Изменился он только в одном — он стал хозяином своей кисти, волшебником света и тени, но это, увы, никого не интересует; он, правда, пишет теперь, что хочет, и обрел благодаря этому власть над целым великолепным миром, но власть эта призрачна, а мир существует только в его мечтах. И, окончательно преисполнясь смятения и горечи, Рембрандт стал гладить затейливо инкрустированную рукоять кривой сабли, жадно ощупывая каждый кусочек слоновой кости и перламутра.
Из раздумий его вывело звяканье дверного колокольчика. Но это был не Эйленбюрх — это был доктор, заметно постаревший за шесть лет. К удивлению Рембрандта, Тюльп радостно шагнул к нему и без всяких околичностей заключил его в объятия.
— Ваша карьера обеспечена, мой мальчик! — воскликнул наконец врач, слегка отстраняя художника. — Отныне весь мир в ваших руках.
И тут выяснилось нечто невероятное и в то же время безоговорочное и несомненное. Рембрандту предстоит сделать то, чего в его годы не делал еще ни один амстердамский художник — написать групповой портрет для гильдии хирургов, одно из тех больших официальных полотен, которыми славится город, которые создали имя Николасу Элиасу и Томасу де Кейзеру, вещь, которая приведет к Рембрандту толпы бюргеров, жаждущих заказать ему свои портреты, а для начала сама будет превосходно оплачена. Картину заказывает гильдия хирургов, и вывешена она будет в зале собраний.
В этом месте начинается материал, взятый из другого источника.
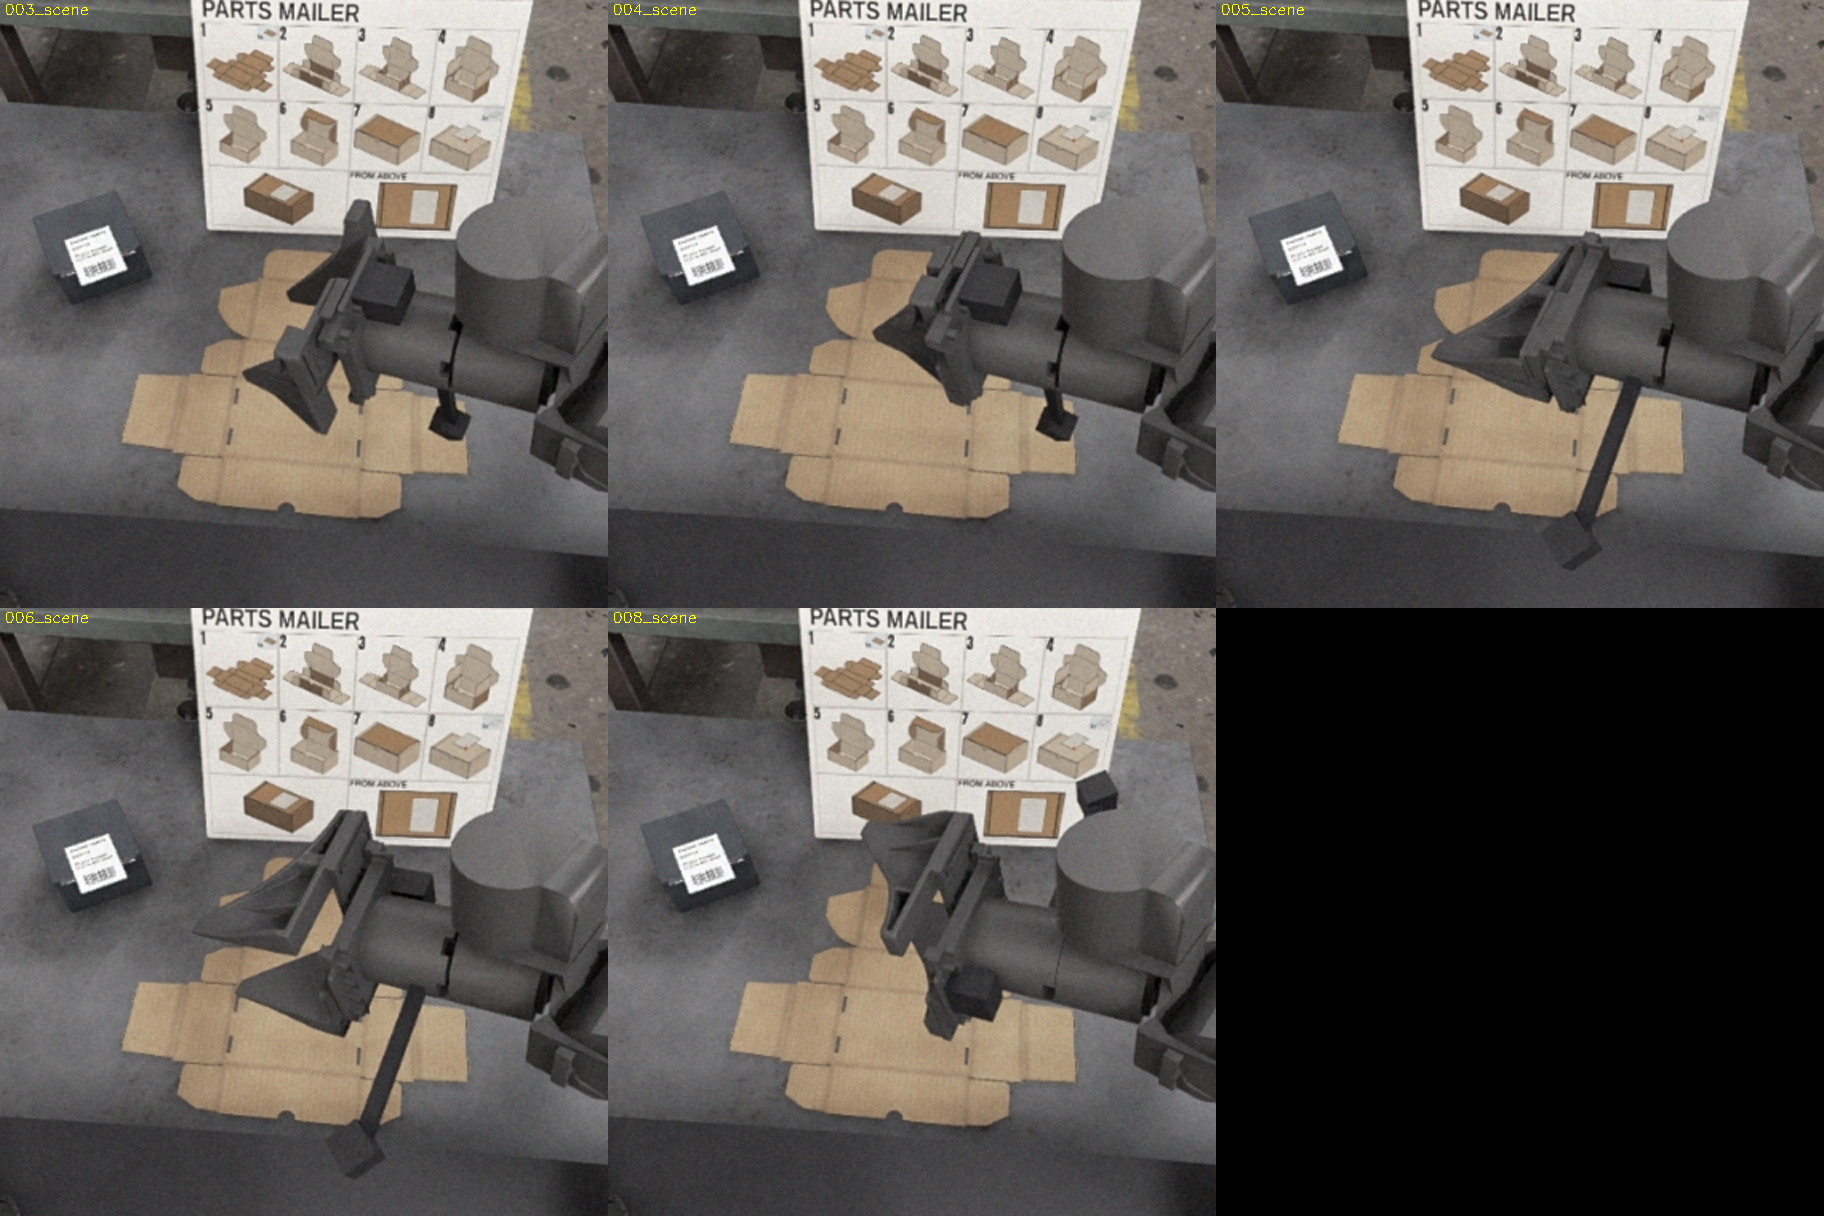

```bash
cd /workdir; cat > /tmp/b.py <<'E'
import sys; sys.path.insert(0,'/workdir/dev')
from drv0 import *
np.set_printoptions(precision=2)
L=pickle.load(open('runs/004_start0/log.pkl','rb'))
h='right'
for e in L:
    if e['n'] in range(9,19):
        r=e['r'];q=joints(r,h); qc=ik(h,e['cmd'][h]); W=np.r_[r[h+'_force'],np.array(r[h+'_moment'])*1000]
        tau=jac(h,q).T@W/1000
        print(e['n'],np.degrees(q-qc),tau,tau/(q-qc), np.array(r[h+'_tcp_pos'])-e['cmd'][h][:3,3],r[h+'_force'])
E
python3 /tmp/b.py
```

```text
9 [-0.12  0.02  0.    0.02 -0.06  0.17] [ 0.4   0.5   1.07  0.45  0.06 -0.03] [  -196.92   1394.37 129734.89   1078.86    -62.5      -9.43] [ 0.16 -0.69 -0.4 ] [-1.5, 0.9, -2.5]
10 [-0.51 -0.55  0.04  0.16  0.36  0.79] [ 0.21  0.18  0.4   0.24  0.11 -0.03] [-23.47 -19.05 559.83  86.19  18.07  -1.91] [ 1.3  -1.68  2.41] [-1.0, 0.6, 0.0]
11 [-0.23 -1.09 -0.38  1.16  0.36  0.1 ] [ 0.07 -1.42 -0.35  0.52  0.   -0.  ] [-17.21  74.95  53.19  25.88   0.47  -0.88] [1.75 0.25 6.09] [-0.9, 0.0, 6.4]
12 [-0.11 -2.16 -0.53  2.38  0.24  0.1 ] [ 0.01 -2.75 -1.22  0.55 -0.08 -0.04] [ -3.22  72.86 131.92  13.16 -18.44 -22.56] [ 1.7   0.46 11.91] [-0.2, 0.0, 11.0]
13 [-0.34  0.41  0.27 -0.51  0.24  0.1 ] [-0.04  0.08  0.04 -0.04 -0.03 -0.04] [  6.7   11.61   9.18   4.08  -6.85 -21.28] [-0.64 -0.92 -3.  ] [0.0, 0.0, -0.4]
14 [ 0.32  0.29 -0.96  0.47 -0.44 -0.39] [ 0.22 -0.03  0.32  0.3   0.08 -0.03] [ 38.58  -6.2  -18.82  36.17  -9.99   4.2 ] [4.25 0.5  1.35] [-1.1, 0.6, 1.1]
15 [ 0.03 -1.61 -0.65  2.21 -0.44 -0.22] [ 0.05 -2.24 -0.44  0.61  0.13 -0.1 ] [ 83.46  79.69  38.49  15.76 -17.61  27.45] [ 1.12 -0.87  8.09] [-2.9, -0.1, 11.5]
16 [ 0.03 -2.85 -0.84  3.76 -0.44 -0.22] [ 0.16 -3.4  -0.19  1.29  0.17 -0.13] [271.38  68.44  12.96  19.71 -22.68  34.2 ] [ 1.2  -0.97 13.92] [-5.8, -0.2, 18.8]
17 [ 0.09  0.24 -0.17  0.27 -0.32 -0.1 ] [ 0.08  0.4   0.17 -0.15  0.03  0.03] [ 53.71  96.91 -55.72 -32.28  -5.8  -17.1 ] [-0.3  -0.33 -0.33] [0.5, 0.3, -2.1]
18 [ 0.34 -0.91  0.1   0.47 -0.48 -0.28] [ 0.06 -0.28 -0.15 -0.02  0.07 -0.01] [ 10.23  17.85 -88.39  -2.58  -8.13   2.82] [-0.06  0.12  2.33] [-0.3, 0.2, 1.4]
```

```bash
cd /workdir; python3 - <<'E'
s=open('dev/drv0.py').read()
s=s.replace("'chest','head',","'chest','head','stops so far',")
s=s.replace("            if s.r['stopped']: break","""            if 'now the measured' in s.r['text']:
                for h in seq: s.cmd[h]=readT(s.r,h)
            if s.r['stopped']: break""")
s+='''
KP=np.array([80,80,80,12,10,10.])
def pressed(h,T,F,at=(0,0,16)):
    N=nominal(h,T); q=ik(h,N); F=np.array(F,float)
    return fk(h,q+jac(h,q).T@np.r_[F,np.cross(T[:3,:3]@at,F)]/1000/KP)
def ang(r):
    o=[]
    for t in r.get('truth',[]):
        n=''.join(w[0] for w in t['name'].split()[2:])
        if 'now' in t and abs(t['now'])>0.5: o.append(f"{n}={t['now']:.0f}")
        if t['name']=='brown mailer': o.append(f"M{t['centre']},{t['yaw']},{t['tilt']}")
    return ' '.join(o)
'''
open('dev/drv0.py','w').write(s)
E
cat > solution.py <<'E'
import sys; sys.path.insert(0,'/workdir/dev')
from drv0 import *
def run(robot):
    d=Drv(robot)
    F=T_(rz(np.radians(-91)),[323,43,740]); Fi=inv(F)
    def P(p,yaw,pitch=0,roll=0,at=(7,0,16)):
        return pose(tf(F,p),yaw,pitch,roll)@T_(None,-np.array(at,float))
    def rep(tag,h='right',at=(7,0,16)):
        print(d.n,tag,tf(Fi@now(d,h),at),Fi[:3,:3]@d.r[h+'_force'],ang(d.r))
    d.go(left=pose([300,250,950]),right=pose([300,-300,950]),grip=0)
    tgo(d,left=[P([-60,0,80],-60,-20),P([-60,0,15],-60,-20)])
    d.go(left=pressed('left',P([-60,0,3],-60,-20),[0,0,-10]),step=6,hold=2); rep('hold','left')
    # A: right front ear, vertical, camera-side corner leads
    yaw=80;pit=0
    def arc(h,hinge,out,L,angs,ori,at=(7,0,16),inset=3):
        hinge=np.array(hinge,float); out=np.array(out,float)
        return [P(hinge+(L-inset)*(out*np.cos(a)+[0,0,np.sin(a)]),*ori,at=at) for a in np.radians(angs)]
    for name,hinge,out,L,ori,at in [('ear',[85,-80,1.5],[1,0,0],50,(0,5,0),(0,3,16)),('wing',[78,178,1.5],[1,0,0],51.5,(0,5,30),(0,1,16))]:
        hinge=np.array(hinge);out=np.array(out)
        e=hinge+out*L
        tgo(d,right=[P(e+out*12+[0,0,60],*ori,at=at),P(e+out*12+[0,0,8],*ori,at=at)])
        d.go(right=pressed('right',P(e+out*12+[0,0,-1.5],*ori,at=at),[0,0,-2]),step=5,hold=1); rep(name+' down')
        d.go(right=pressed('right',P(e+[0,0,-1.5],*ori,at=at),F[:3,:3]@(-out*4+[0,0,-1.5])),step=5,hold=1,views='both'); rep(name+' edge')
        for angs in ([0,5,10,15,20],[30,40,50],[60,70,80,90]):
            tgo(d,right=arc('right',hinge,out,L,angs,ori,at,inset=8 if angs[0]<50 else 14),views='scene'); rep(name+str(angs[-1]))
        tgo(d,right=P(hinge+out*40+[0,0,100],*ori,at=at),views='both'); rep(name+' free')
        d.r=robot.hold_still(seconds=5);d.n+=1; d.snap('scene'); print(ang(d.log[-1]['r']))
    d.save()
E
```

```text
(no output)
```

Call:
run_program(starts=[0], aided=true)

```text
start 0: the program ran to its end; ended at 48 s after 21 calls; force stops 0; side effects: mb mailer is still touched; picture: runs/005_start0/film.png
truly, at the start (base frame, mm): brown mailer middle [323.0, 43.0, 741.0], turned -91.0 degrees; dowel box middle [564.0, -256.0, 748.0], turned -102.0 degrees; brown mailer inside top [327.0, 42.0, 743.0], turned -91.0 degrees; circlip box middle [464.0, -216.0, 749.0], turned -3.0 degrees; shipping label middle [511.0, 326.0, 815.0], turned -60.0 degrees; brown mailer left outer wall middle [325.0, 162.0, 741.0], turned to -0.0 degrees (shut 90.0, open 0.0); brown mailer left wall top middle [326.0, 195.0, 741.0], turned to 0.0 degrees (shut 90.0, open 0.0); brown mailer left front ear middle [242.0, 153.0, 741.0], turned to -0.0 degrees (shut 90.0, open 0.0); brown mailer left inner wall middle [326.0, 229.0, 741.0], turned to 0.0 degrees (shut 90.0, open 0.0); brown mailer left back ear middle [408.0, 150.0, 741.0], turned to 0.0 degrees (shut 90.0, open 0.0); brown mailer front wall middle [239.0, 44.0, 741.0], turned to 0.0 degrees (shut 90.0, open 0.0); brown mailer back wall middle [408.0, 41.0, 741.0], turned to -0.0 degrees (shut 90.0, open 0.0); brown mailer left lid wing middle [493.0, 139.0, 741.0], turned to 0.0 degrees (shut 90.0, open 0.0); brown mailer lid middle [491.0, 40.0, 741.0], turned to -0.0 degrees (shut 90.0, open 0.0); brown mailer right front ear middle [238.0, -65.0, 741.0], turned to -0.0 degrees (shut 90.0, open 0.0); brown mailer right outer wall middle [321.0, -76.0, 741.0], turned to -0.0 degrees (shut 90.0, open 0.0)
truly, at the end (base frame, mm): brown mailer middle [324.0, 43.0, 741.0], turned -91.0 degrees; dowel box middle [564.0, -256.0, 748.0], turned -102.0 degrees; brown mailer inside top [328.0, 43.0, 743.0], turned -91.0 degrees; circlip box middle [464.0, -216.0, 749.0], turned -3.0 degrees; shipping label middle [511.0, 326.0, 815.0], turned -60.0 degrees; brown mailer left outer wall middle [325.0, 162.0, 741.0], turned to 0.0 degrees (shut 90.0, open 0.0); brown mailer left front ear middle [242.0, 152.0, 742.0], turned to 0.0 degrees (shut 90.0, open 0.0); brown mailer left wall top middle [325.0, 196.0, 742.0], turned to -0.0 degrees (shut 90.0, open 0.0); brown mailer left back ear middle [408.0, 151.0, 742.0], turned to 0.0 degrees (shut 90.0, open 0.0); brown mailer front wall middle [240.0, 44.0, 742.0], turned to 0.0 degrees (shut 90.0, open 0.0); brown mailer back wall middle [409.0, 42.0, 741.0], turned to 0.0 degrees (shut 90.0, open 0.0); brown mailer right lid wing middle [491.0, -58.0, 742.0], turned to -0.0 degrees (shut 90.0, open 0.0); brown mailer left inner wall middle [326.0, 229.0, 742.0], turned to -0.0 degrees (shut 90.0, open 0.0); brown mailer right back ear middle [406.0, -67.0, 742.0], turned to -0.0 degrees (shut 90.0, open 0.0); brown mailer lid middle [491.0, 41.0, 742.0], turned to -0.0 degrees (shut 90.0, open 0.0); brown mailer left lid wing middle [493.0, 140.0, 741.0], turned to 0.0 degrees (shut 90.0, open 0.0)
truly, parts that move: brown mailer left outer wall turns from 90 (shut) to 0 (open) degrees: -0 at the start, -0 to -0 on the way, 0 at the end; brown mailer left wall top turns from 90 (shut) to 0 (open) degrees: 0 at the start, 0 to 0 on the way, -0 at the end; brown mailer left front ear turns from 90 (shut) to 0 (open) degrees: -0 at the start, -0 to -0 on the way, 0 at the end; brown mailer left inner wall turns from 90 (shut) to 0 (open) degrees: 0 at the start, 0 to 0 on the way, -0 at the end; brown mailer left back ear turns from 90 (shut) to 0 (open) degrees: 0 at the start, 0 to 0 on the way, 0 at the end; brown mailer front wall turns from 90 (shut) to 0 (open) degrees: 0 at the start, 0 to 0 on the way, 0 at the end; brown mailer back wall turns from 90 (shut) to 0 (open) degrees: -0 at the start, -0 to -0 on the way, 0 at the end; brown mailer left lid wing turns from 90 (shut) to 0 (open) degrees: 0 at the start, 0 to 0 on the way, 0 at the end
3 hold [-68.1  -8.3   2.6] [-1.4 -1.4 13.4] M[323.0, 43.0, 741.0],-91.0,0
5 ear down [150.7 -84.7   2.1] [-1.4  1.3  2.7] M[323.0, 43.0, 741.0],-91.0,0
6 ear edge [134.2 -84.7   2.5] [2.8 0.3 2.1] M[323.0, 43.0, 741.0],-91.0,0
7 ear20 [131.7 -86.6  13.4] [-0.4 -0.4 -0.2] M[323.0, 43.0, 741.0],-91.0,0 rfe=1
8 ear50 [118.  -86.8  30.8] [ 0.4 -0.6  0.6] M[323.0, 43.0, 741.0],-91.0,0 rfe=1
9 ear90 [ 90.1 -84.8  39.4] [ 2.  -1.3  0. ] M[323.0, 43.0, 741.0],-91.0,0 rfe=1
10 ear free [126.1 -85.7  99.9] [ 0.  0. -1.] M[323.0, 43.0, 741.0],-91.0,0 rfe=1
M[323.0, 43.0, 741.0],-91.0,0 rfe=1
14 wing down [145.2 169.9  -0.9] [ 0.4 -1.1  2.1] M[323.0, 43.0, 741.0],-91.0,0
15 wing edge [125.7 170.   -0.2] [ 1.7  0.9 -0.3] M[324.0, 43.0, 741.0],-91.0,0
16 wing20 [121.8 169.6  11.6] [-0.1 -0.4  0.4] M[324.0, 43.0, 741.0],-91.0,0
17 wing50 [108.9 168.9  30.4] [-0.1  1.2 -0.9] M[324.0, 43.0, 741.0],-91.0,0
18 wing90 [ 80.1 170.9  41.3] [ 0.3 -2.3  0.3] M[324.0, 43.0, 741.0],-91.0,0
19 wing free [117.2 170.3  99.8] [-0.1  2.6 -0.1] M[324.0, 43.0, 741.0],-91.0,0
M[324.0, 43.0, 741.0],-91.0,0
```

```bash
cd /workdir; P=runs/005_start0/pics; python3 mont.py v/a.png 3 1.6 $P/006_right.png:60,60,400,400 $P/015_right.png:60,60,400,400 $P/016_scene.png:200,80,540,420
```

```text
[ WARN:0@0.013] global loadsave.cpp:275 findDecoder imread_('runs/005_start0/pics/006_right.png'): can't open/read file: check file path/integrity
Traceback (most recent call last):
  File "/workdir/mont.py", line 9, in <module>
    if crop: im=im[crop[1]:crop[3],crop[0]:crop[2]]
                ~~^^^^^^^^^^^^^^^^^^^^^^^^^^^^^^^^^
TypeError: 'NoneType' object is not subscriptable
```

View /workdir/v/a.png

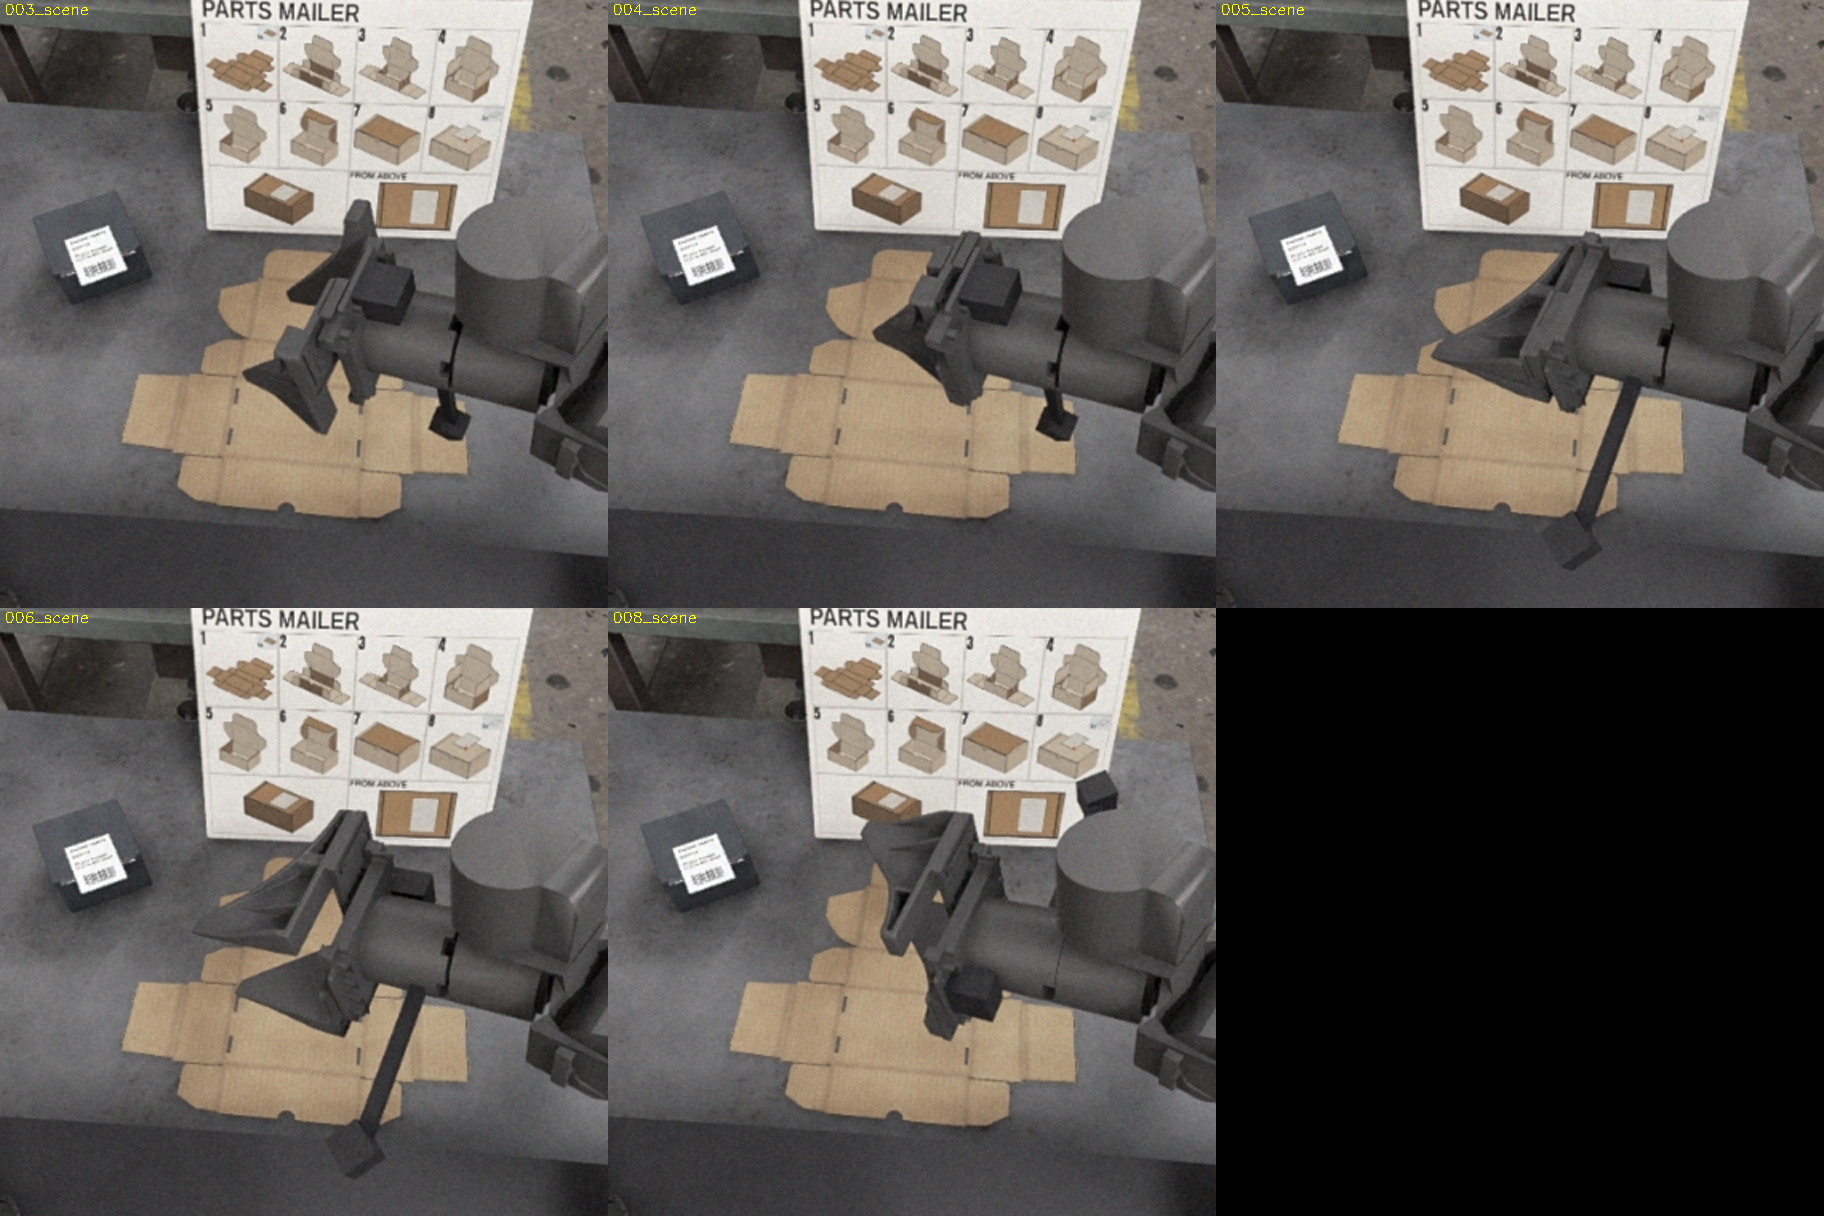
Да, такой заказ не часто делают безвестному художнику, и коллег было нелегко убедить: они почти не знают работ Рембрандта ван Рейна, если не считать кое-каких вещиц, написанных им много лет назад. Впрочем, доктор Тюльп не склонен ломать комедию, утверждая, что у его коллег-врачей вкус не хуже, чем у него самого. Просто он — глава гильдии и может навязать другим свою волю, когда речь идет о том, чтобы защитить нечто, выходящее за рамки обыденного; вот он и навязал ее. Нет, нет, упрекать его потом никто не станет: теперь, когда врачи все-таки решились на этот шаг, они поздравляют друг друга с такой смелостью и хвастаются тем, что сделали ставку на новое имя.
— Надеюсь, вас не тошнит при виде трупов? Вам ведь придется писать меня во время вскрытия, а семь моих коллег будут стоять вокруг и восхищаться моим талантом. Лицо у меня, конечно, не бог весть какая находка для художника, но найти пару рук лучше, чем мои, далеко не просто.
Тюльп вытянул руки. На солнце они действительно были великолепны — белые, как слоновая кость, сильные, с тщательно отделанными ногтями; но Рембрандту было сейчас не до них, ибо думал он лишь об одном — о том, что вырвался наконец из-под власти Адриана.
— Известно ли вам, почему эти вещи так хорошо оплачиваются? — продолжал врач. — Каждый, кто будет изображен на картине, заранее вносит свою долю, а я уж присмотрю за тем, чтобы никто не поскупился, воспользовавшись тем, что вы — новичок. Мне хочется, чтобы у вас получилось нечто получше обычных полотен такого рода. Скажем, «Урок анатомии доктора Экберта», написанный Артом Питерсом, безусловно, неплох, но врачи выглядят у него еще более мертвыми, чем сам труп; к тому же там слишком много лиц, повернутых в одну сторону, слишком много лысых голов, слишком много брыжей. У вас будет больше свободы, потому что нас всего восемь, причем ни один не разбирается в живописи настолько, чтобы оспаривать ваше мнение.
Но тут вернулся Эйленбюрх, и Тюльп умолк.
— Вы уже сказали ему? Все улажено? — осведомился торговец, ставя оплетенную паутиной бутылку на прилавок, загроможденный множеством других предметов.